In a cybercrime industry first, the Darkside ransomware group is looking at developing a distributed storage system for stolen data. The aim is to make it harder for authorities to take down sites selling stolen data. And make it easier for cybercriminals to download the victims’ data. The rasomware group has also put in place an affiliate program to maximize its profits.
DarkSide is a ransomware group, who is a relatively new player in the cybercrime industry. The group was discovered in August 2020 and runs a Ransomware-as-a-Service (RaaS) operation that uses corporate like methods. In RaaS operations, ransomware operators provide malware to third parties for a portion of victims’ ransom payments. These third parties are essentially ransomware groups’ customers, also known as affiliates.
Like other ransomware groups, such as Netwalker and REvil, DarkSide first exfiltrates data from compromised servers before encrypting it. Unlike other ransomware groups, however, DarkSide has supposedly developed a code of conduct. DarkSide says that it will not attack, or allow its affiliates to attack, hospitals, hospices, schools, not-for-profits and government organizations. It targets only English-speaking countries and avoids countries belonging to the former Soviet Union, which includes Russia and 11 other countries. DarkSide’s malware is designed so that it cannot infect systems in these countries.
Researchers state that the ransomware DarkSide uses and provides its affiliates can encrypt both Windows and Linux files.

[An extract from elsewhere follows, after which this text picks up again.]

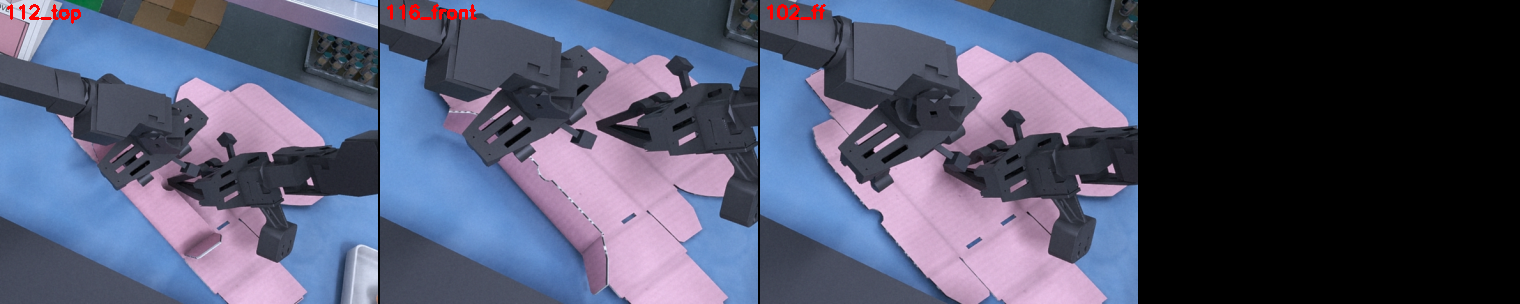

Like other ransomware groups, the group maintains a leak site on the dark web. The leak site is used to name and shame victims into paying ransoms. It is also used to sell the stolen data to other cybercriminals if victims still refuse to pay the ransom.
This double-extortion strategy of stealing victims’ data before encrypting it and then leaking it was pioneered by Maze. As it proved highly successful, this strategy was then taken up by many other cybercriminal groups. DarkSide is now looking at introducing a new cybercriminal innovation, namely distributed storage systems for stolen files.
Distributed Storage System
Last week DarkSide published an advertisement on two Russian-language cybercrime forums declaring that it intended establishing a distributed storage system. The advertisement explained that this system would be made available to its affiliates to store data stolen from their victims. It also explained that they were looking at setting up the system in Iran. Finally, the advertisement promised the system would store data for six months and that “blocking one server won’t delete data.”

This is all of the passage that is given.